Tuesday, November 25, 2008

Was a triple helix the precursor to RNA in the origin of life?

original article:

Peptide nucleic acid (gold) readily enters DNA's major groove to form triple-stranded and other structures with DNA, allowing it to modify the activity of genes in new ways.
Jean-Francois Podevin

Origin of Life?
A major goal of these efforts to create life de novo in the laboratory is to better understand how life may have started on earth. Considering the detailed microbiology of contemporary life-forms, it seems very clear that RNA is probably more primordial and central to life than DNA and proteins. This one molecule can carry both the genotype (the genetic sequence information) of an organism and the phenotype (catalytic functions).

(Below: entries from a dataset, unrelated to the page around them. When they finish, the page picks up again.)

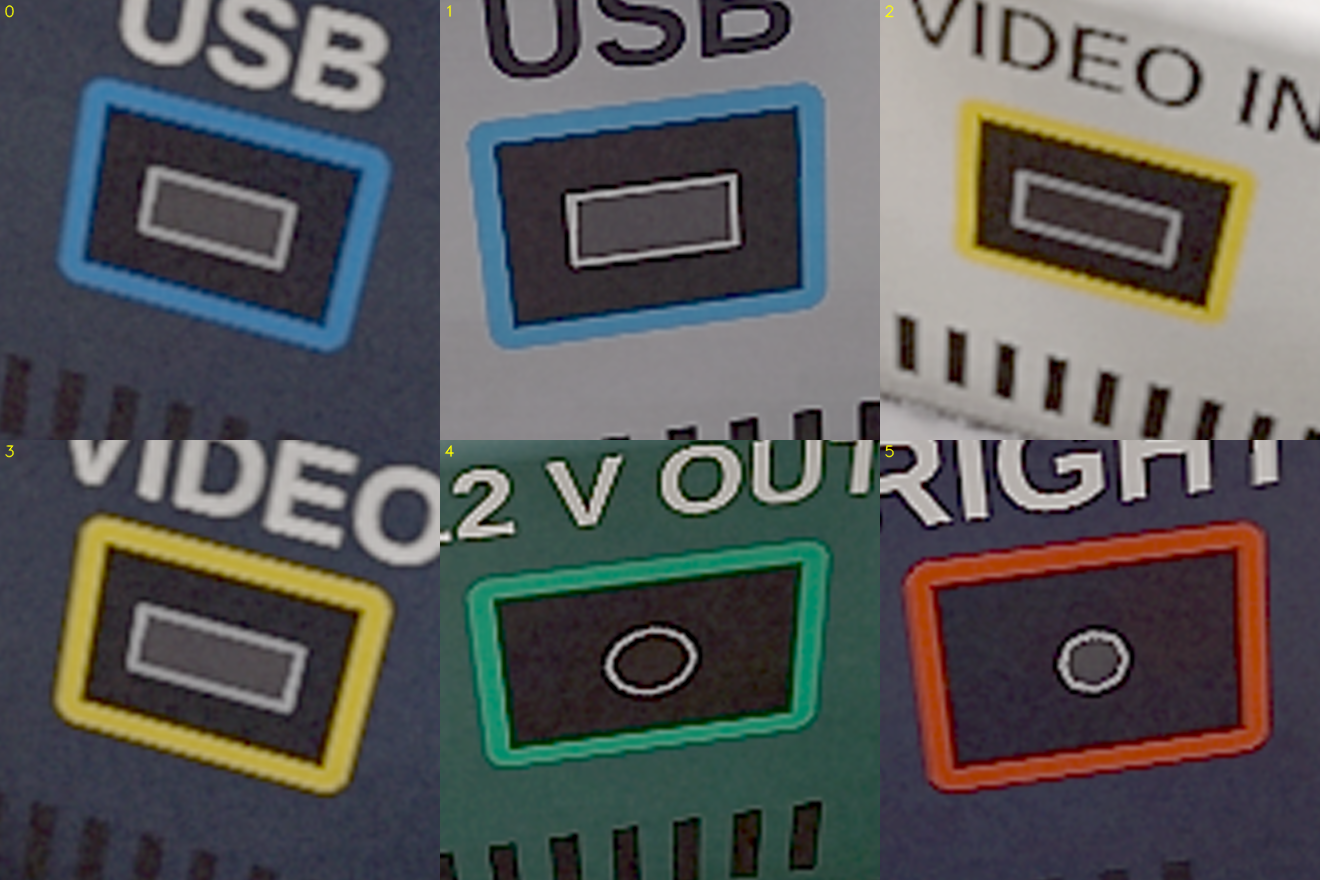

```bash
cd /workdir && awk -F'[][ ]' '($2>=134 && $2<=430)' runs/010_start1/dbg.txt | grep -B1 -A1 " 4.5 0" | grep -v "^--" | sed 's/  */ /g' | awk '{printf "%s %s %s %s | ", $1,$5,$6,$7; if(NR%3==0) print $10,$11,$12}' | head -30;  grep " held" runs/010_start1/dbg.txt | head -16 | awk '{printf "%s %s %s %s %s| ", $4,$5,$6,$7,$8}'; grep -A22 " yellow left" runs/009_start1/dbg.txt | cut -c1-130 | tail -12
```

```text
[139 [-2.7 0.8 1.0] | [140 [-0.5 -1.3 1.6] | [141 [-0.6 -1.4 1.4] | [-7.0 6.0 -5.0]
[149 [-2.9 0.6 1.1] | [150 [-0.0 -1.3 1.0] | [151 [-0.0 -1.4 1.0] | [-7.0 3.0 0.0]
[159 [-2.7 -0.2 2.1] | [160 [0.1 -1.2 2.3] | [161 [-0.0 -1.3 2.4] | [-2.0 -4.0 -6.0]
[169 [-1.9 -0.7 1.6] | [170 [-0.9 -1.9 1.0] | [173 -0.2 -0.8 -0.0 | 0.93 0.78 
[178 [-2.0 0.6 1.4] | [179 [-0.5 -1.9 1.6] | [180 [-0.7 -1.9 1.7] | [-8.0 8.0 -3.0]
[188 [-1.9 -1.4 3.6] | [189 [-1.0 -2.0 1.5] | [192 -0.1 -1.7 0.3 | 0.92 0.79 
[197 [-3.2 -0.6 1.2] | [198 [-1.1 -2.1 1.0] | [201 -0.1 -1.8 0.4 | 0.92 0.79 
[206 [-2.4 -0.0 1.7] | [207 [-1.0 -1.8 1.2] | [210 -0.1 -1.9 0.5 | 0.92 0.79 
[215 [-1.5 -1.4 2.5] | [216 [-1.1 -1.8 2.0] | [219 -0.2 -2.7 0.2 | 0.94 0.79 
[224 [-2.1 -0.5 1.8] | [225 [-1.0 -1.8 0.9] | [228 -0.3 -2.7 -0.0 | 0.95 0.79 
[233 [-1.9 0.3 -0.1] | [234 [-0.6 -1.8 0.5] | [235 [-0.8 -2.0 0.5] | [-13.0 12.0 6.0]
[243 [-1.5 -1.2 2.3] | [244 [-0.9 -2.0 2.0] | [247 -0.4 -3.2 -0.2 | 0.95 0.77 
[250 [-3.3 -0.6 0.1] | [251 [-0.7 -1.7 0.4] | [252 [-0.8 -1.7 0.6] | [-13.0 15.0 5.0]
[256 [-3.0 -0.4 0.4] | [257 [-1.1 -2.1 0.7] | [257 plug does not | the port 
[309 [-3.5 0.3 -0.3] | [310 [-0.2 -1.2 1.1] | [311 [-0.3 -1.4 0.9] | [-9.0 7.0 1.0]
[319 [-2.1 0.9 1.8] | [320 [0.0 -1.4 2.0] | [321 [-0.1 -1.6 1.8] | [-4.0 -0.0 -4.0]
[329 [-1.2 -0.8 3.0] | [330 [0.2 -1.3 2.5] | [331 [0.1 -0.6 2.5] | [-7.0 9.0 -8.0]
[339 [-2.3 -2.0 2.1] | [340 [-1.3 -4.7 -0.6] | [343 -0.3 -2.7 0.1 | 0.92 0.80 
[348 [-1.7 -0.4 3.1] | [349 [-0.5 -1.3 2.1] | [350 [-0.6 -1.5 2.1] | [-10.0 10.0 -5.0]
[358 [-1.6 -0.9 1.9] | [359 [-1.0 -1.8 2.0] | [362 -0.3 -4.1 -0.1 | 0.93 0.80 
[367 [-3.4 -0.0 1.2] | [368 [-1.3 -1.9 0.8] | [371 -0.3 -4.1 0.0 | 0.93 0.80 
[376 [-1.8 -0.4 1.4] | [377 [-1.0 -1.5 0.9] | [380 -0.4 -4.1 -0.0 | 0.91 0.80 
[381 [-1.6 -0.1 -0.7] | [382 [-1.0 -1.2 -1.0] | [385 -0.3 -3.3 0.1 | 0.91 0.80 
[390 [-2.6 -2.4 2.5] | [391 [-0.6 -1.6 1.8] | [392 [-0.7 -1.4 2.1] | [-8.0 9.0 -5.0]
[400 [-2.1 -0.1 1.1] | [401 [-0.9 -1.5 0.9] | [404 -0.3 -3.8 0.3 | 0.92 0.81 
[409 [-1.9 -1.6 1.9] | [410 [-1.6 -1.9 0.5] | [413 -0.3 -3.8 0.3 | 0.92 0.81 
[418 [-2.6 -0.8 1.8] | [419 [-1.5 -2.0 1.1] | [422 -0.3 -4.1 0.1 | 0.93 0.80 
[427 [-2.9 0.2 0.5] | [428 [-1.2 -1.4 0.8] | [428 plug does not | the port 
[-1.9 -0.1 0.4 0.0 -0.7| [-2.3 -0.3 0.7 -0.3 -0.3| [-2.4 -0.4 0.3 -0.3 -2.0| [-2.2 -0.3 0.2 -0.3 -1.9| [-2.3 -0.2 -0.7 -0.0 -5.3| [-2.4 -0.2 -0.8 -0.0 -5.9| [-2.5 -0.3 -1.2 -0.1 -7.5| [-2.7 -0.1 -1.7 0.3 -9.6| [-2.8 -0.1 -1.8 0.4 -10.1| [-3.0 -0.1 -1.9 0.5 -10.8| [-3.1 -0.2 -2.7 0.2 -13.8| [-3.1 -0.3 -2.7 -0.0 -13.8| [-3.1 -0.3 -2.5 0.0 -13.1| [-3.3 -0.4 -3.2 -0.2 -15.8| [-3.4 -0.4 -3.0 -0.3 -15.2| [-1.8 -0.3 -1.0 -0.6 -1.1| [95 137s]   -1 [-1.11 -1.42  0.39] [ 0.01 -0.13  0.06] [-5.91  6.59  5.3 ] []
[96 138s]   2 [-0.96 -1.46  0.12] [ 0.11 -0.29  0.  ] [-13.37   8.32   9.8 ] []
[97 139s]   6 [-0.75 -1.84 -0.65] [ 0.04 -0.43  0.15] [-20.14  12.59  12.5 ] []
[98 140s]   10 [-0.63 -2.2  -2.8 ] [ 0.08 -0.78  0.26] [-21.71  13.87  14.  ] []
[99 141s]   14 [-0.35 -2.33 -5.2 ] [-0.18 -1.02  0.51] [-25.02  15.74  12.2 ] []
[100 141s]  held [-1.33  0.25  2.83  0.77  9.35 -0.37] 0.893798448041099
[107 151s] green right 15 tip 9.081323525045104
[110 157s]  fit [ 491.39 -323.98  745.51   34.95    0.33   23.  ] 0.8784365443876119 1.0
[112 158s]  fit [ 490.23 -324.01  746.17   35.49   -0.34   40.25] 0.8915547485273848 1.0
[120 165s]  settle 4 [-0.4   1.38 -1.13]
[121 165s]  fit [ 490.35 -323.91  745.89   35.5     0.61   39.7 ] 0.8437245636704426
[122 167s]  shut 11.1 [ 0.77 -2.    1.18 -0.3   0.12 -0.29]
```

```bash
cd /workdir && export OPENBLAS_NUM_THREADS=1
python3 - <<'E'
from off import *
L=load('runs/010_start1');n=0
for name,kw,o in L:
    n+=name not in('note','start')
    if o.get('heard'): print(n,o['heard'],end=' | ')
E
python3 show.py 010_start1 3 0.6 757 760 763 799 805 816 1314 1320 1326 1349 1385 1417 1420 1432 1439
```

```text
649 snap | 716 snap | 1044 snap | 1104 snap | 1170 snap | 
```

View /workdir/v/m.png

For this reason as well as other evidence, many scientists now accept the idea that our DNA/RNA/protein world was preceded by an RNA world [see “The Origin of Life on the Earth,” by Leslie E. Orgel; Scientific American, October 1994].

Yet it is very unclear how primitive prebiotic conditions could have produced RNA molecules, in particular the sugar ribose in the RNA backbone. Further, even if RNA molecules were produced, RNA’s very poor chemical stability hardly would have allowed the molecules to survive unprotected long enough to play a central role in the initial chemical evolution of life. Thus, a molecule like PNA appears very attractive as a candidate for a pre-RNA world: it is extremely stable and chemically simple, and it carries sequence information.

In 2000 Stanley L. Miller, famous for his seminal experiments more than 50 years ago showing that amino acids can form under conditions believed to simulate those on the primitive earth, identified precursors of PNA in similar experiments. Researchers have also shown that sequence information in a PNA oligomer can be transferred by “chemical copying” to another PNA oligomer or to an RNA molecule—processes needed for a PNA world and then a following transitional PNA/RNA world. Admittedly, it is a long leap from these scanty observations to building a strong case for a pre-RNA world based on PNA or some very similar molecule, and for the hypothesis to have any legs at all, scientists must uncover PNA molecules possessing catalytic activity.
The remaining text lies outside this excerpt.